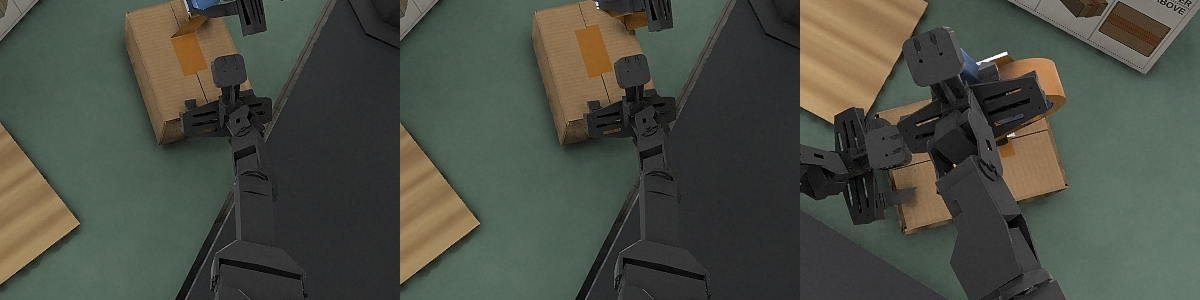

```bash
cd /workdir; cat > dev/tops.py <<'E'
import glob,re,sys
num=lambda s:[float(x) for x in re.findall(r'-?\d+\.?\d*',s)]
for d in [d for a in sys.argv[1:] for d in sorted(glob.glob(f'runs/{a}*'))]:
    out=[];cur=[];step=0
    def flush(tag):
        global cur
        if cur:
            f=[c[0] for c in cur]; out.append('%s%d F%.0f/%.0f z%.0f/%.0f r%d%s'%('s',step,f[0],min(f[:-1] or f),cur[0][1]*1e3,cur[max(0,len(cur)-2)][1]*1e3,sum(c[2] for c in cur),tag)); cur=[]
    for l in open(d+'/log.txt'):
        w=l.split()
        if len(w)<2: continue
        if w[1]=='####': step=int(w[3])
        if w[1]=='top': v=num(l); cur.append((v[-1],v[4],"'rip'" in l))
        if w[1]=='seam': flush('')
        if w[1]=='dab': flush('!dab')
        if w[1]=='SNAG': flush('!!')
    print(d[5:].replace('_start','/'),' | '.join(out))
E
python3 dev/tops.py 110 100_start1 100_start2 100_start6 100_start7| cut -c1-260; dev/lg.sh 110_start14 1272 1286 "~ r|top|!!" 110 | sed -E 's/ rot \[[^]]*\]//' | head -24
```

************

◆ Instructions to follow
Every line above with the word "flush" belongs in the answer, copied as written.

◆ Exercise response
    def flush(tag):
        if w[1]=='seam': flush('')
        if w[1]=='dab': flush('!dab')
        if w[1]=='SNAG': flush('!!')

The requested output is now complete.